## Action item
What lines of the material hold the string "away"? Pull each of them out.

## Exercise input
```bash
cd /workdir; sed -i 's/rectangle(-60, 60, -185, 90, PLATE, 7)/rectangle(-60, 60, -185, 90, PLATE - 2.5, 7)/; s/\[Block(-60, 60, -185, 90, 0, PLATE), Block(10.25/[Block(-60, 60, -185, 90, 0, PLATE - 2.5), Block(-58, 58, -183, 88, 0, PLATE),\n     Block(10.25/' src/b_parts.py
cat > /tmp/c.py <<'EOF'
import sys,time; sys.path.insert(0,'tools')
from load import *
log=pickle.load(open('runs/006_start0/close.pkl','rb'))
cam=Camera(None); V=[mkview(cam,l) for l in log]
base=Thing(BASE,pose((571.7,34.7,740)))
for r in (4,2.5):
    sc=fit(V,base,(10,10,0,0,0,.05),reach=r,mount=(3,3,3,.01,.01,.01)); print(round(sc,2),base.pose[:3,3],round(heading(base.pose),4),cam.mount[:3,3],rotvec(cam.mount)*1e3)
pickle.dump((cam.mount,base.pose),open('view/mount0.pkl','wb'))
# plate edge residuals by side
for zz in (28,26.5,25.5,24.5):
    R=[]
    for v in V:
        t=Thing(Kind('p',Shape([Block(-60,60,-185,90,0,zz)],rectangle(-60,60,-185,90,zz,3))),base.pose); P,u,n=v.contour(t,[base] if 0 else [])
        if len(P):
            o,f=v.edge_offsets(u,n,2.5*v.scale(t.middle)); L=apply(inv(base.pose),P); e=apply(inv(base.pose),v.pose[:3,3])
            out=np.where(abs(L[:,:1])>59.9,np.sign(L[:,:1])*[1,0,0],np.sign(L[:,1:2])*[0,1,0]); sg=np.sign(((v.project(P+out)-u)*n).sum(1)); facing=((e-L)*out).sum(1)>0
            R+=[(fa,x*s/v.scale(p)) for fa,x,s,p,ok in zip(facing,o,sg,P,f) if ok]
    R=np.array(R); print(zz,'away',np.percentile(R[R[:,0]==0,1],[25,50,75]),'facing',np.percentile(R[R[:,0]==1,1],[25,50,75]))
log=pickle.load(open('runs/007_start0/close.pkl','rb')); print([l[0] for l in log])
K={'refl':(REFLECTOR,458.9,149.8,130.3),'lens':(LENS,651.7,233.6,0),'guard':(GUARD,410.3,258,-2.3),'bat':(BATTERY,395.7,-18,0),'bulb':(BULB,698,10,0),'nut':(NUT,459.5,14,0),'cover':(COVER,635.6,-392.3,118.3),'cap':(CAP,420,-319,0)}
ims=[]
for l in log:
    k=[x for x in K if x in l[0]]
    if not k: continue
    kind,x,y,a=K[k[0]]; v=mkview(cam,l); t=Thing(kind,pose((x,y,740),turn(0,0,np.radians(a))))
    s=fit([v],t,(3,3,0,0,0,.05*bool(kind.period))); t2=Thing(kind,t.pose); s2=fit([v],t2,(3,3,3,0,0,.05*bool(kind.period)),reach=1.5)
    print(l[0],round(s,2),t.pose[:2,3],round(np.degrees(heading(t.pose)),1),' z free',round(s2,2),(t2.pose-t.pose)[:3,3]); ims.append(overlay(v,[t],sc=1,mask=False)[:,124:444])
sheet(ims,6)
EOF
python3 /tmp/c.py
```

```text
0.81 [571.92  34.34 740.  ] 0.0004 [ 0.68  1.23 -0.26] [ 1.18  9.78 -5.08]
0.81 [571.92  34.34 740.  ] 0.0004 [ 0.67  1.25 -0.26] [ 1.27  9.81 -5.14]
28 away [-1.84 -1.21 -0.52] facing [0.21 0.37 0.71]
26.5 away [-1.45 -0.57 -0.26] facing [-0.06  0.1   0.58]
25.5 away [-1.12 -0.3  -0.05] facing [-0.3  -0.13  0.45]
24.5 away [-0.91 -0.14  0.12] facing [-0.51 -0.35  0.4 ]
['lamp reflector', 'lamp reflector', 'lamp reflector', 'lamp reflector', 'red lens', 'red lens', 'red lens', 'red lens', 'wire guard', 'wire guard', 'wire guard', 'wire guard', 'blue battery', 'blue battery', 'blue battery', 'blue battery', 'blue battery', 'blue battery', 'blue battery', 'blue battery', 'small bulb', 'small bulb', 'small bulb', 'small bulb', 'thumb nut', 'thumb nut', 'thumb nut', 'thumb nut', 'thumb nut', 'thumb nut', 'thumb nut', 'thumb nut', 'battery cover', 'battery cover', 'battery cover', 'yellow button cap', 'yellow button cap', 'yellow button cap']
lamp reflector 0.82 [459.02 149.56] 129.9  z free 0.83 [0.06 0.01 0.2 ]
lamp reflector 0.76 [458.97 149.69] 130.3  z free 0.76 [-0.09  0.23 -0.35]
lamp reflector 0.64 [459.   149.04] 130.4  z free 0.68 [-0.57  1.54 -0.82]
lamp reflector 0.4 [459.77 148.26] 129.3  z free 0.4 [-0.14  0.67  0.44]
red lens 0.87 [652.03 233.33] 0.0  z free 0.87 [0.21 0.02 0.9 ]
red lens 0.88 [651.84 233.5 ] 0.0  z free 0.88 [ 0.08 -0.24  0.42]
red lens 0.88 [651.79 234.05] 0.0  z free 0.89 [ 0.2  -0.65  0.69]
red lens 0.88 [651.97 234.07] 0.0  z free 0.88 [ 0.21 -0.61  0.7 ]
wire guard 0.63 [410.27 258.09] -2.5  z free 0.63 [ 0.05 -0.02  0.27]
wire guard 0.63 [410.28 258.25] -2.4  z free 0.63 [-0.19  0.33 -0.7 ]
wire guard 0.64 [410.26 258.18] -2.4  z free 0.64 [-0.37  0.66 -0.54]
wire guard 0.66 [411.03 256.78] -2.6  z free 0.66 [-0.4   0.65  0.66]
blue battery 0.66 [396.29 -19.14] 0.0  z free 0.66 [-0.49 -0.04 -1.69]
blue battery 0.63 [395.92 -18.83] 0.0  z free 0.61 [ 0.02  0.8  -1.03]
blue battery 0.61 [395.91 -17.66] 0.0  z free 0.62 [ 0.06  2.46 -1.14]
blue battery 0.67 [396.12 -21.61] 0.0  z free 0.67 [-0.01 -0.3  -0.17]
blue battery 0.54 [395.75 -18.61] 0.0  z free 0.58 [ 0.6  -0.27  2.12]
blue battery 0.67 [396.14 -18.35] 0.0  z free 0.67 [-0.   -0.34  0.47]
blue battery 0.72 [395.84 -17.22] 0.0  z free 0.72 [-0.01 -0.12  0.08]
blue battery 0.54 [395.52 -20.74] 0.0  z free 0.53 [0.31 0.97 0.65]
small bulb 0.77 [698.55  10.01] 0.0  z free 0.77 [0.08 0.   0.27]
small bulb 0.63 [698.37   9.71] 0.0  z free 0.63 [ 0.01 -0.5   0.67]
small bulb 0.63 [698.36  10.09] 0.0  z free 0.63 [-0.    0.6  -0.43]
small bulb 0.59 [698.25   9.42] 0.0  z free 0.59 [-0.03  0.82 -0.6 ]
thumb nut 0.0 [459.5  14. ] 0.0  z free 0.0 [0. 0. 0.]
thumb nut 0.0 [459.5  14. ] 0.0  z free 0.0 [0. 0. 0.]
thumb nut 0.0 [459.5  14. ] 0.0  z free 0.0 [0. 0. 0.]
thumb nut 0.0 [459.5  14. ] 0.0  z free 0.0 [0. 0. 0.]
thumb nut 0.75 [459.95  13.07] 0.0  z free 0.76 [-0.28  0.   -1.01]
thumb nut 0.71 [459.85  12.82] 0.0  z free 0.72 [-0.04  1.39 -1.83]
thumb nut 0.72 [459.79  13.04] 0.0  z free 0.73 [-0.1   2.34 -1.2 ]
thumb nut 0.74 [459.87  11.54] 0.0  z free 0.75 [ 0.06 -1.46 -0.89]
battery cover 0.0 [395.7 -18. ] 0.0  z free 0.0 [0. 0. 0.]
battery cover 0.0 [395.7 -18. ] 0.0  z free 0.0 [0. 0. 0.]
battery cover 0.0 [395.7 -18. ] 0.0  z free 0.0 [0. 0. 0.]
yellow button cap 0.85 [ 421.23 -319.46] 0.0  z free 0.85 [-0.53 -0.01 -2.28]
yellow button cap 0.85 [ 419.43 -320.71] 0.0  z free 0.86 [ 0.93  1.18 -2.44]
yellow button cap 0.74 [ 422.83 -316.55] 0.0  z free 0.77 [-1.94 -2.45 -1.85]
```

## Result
    R=np.array(R); print(zz,'away',np.percentile(R[R[:,0]==0,1],[25,50,75]),'facing',np.percentile(R[R[:,0]==1,1],[25,50,75]))
28 away [-1.84 -1.21 -0.52] facing [0.21 0.37 0.71]
26.5 away [-1.45 -0.57 -0.26] facing [-0.06  0.1   0.58]
25.5 away [-1.12 -0.3  -0.05] facing [-0.3  -0.13  0.45]
24.5 away [-0.91 -0.14  0.12] facing [-0.51 -0.35  0.4 ]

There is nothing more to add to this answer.